Wang Jianlin

Wanda Commercial Properties faces tough challenge under new ‘asset-light’ strategy that focuses on service income

Property group’s shares drop 5.9 per cent following analysts’ downward revisions on share price outlook

PUBLISHED : Tuesday, 26 January, 2016, 8:34pm
UPDATED : Tuesday, 26 January, 2016, 10:15pm

The “asset-light” approach of Dalian Wanda Commercial Properties has come under fire from analysts who warn that the pioneering strategy that relies on management fees and other services income could negatively impact its bottom line.

Two investment banks lowered their target price for the company’s Hong Kong-listed shares, citing concerns over the strategy which relies solely on fees from services related to project management while working with a financial backer who will front capital and take full equity in the project.

“Wanda’s transition to an asset-light model could be bumpy,” Bank of America Merrill Lynch said in a report.

The company is controlled by China’s richest man Wang Jianlin.

Wanda’s shares plunged 5.9 per cent Tuesday to HK$34.40, their lowest since its listing in Hong Kong in 2014.

Investors will likely await evidence in the second half of 2016 or the first half of 2017 to see if its new single-mall format, which will allocated less space for achor tenants, can achieve the 10 per cent yield and meet the 7 per cent return target for project investors, said BofA Merrill Lynch.

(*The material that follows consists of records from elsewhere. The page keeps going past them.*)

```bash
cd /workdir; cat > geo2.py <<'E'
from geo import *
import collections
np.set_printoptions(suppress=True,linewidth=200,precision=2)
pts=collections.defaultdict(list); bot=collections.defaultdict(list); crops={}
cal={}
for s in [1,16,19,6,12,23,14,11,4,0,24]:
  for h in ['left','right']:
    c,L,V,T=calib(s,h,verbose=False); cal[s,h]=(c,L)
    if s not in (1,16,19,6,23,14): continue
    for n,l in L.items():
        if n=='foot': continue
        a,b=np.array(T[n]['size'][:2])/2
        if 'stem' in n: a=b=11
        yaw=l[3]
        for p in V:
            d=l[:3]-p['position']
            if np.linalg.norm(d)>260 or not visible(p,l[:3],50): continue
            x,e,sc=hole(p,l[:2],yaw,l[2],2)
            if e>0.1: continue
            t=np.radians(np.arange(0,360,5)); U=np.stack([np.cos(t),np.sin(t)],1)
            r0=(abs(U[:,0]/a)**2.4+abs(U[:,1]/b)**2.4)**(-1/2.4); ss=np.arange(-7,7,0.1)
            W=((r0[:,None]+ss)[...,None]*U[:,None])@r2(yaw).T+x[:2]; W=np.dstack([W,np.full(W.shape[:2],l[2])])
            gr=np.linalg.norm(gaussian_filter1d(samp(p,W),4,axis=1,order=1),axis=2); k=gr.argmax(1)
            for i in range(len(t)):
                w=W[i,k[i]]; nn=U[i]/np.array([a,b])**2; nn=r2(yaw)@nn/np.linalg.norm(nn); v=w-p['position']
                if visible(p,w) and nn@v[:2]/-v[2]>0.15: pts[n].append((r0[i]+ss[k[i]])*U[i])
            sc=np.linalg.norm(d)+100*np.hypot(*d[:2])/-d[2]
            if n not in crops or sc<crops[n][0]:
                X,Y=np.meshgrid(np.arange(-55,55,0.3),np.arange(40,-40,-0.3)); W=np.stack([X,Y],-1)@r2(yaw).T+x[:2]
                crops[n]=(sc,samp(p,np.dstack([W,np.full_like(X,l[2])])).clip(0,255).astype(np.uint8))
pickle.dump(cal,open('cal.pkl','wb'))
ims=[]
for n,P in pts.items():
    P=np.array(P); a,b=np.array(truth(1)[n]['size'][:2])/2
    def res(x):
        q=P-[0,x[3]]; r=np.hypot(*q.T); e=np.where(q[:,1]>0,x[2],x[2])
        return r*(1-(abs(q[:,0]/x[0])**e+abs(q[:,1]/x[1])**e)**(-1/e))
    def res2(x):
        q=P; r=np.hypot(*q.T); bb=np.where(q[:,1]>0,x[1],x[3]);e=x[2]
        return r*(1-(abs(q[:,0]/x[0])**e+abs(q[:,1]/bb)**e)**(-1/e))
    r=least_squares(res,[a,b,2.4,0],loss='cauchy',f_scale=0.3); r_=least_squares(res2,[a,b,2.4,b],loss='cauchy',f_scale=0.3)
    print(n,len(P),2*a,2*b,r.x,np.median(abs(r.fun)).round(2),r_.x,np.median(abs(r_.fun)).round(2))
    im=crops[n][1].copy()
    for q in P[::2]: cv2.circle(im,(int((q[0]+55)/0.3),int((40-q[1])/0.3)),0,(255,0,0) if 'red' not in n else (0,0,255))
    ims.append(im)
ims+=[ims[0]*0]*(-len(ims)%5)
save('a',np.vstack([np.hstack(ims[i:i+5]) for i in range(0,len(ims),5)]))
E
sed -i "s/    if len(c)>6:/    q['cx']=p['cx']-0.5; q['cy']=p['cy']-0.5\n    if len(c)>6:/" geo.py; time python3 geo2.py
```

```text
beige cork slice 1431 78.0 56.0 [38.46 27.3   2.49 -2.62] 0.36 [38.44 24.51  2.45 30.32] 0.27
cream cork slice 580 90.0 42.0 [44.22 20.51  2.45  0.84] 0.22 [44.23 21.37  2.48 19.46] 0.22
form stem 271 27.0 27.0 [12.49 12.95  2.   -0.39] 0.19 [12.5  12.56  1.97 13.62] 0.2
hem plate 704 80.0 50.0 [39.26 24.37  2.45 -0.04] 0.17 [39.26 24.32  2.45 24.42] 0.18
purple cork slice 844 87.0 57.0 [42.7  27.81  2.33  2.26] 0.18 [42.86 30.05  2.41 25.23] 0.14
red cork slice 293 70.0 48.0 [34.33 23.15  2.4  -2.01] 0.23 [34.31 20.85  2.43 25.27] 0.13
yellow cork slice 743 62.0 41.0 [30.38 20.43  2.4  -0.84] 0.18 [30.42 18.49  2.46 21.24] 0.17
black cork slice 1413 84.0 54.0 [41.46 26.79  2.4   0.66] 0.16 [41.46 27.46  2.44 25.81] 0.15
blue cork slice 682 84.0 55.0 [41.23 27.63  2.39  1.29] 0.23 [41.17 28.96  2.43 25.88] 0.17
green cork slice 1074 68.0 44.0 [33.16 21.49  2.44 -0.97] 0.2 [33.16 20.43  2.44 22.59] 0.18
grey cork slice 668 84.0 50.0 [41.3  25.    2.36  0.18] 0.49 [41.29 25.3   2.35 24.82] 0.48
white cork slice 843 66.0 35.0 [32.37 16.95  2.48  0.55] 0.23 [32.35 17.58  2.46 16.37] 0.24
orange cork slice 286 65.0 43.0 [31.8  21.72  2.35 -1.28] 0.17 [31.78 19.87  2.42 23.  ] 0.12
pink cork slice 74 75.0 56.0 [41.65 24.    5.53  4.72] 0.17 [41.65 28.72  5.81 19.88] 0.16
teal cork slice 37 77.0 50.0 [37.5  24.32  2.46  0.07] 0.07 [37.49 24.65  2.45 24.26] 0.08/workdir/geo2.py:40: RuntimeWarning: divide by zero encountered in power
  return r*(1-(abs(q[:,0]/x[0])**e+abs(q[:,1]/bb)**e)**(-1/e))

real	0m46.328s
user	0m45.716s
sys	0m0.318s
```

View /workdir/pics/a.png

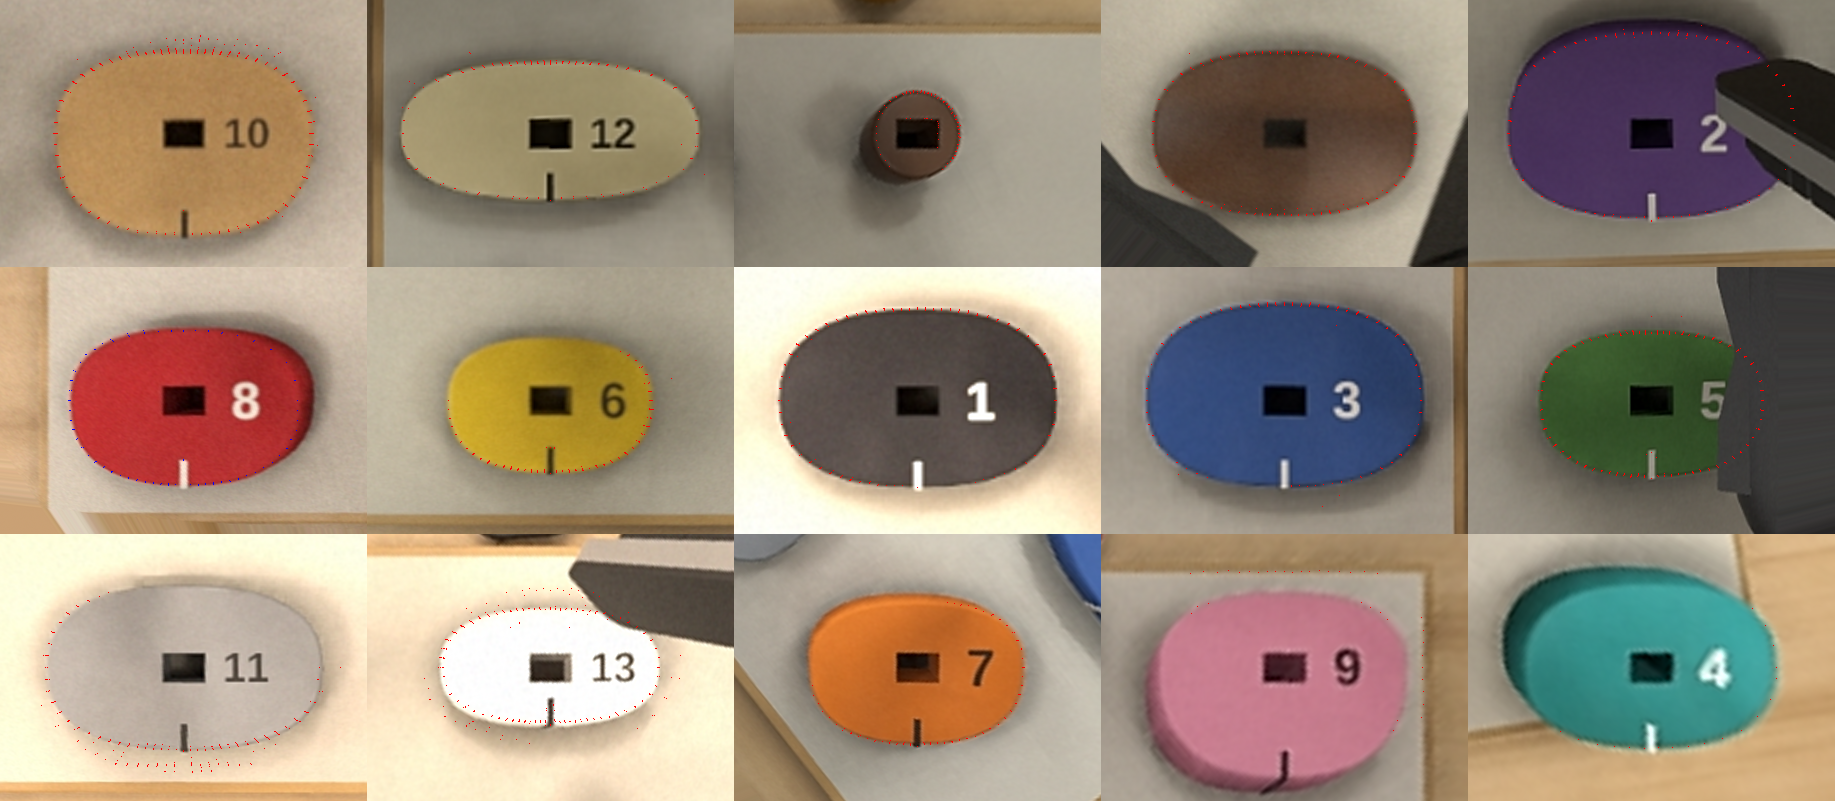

BofA Merrill Lynch cut Wanda Commercial’s share target price 8 per cent to HK$55.

Wanda Commercial announced earlier a 39 per cent reduction in its 2016 sales target to 100 billion yuan.

The company is embracing an asset-light strategy whereby they use capital from external investors to finance construction while they act as developer overseeing design and build out, as well as project management upon completion, coordinating tenant leasing.

Jeffrey Gao, head of China property research at Nomura, said there was not yet a successful example of Wanda’s asset-light mall strategy. The company, it noted, will rely upon service fees as a pillar of future earnings growth.

Meanwhile, Fitch Ratings, said last month that Wanda’s income from the asset-light projects may not be stable as the rental income could miss expectations, which would result in lower fees for Wanda. Many of these projects are located in China’s smaller cities, where consumer spending power is weaker.

Nomura reduced its target price for Wanda Commercial by 11 per cent to HK$67.24, citing yuan depreciation and the company’s lowered sale forecasts. It added that the recent weakness in its stock price reflected investor concerns on its asset-light model and a potential slowdown in rental growth.

Wanda’s malls saw annual rental income growth of 31 per cent on a same-store basis in 2015, according to BofA Merrill Lynch. The broker expects Wanda’s rental reversions to moderate from a high base last year amid the slower growth environment.

Standard & Poor’s Ratings last Friday lowered Wanda Commercial’s long-term corporate credit outlook to “negative”, saying its high leverage was likely to remain for the next 12 months even as sales drop.